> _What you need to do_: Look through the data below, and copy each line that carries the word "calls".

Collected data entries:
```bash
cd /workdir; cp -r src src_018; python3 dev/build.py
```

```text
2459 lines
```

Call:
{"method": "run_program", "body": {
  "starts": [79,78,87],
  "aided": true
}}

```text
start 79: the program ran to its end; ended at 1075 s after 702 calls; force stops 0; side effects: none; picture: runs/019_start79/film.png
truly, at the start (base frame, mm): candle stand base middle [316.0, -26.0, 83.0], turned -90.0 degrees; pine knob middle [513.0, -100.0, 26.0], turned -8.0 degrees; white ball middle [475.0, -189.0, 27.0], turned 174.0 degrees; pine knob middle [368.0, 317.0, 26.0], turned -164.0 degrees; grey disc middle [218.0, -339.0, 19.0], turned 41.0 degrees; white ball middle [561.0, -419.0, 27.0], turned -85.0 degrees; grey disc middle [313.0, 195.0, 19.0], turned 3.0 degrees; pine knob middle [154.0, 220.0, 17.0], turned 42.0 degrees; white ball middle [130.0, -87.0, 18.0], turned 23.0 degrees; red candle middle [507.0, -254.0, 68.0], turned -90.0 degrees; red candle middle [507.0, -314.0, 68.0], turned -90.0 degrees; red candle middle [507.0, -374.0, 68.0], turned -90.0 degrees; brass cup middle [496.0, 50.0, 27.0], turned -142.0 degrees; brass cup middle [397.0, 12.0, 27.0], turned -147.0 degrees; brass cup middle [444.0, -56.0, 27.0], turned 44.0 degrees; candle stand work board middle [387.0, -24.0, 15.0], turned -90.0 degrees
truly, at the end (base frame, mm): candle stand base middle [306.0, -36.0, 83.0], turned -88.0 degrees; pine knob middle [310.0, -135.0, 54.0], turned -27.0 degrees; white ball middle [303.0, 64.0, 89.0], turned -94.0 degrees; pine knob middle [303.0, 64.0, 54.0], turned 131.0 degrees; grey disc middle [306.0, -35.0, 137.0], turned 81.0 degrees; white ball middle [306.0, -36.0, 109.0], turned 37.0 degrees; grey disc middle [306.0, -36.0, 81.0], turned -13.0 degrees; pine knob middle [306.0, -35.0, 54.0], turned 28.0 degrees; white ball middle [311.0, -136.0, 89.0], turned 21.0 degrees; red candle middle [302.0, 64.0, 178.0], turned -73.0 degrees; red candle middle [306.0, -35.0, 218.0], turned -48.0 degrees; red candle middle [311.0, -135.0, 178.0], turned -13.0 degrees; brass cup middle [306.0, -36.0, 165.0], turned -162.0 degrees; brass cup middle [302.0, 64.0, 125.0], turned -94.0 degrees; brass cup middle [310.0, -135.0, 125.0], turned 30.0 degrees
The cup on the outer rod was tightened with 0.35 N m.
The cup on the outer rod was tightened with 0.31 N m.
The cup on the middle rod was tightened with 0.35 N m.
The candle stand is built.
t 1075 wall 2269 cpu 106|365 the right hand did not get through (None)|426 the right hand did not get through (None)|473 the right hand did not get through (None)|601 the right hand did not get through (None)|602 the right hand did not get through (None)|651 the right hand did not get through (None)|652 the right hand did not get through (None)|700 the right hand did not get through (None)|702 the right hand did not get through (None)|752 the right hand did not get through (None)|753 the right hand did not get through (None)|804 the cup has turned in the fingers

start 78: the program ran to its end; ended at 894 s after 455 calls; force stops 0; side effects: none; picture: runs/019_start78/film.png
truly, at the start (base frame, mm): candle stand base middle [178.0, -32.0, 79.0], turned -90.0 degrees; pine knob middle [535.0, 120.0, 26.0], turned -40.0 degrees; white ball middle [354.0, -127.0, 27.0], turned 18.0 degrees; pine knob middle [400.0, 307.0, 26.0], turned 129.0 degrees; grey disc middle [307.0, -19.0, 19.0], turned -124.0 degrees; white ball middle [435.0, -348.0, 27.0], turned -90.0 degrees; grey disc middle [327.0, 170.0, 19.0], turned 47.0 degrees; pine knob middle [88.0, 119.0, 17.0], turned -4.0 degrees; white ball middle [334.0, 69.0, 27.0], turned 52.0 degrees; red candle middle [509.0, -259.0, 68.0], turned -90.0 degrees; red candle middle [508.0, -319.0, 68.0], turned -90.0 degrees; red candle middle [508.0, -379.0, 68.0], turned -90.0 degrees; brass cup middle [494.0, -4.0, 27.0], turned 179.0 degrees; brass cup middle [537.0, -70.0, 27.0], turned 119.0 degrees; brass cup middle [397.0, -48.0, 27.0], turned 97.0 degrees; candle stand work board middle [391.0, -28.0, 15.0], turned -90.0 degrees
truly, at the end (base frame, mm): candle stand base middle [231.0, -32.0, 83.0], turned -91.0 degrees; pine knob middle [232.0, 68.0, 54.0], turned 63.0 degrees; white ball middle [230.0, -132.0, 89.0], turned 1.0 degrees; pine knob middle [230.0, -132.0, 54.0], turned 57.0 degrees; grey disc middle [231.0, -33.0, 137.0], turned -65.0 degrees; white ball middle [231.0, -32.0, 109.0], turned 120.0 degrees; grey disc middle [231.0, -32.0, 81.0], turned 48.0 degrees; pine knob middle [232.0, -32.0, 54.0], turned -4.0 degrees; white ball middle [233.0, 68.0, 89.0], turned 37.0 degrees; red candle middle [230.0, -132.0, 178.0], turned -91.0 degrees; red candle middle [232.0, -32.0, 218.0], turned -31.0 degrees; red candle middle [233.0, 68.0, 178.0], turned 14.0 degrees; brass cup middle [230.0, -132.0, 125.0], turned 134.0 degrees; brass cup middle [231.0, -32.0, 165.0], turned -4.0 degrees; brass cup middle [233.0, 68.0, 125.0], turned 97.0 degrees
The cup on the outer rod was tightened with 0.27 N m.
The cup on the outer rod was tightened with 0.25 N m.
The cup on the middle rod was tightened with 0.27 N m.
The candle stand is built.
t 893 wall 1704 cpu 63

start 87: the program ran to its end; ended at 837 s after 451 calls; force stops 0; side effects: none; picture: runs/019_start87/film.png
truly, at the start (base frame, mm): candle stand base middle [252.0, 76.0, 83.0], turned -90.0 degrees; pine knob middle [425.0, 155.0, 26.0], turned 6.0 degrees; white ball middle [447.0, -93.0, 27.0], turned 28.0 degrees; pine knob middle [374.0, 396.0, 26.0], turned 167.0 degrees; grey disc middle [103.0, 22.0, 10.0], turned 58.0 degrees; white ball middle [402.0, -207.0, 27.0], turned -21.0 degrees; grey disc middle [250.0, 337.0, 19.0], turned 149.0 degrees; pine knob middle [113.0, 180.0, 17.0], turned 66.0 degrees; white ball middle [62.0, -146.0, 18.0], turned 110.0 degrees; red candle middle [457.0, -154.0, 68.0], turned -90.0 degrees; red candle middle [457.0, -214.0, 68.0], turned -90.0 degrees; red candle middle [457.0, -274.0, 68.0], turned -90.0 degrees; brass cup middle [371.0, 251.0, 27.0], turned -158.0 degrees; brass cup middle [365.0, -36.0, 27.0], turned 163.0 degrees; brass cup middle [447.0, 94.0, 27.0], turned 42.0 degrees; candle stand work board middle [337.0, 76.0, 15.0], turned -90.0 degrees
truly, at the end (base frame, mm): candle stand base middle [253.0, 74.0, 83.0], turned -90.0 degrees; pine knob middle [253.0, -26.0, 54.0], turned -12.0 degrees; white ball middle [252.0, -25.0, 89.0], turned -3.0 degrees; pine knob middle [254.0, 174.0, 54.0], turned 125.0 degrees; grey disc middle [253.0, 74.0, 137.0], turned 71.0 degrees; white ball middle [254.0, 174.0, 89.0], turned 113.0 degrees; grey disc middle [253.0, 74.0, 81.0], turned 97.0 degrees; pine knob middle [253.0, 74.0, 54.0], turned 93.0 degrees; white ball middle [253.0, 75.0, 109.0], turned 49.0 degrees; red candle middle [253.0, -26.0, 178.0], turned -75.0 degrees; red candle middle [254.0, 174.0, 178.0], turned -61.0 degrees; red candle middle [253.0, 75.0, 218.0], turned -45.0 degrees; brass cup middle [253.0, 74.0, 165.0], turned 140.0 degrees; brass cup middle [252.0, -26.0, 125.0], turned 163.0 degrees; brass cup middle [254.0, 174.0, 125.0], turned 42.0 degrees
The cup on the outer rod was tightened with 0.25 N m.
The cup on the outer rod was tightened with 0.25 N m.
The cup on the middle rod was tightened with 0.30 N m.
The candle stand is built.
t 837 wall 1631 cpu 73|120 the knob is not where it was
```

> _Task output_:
start 79: the program ran to its end; ended at 1075 s after 702 calls; force stops 0; side effects: none; picture: runs/019_start79/film.png
start 78: the program ran to its end; ended at 894 s after 455 calls; force stops 0; side effects: none; picture: runs/019_start78/film.png
start 87: the program ran to its end; ended at 837 s after 451 calls; force stops 0; side effects: none; picture: runs/019_start87/film.png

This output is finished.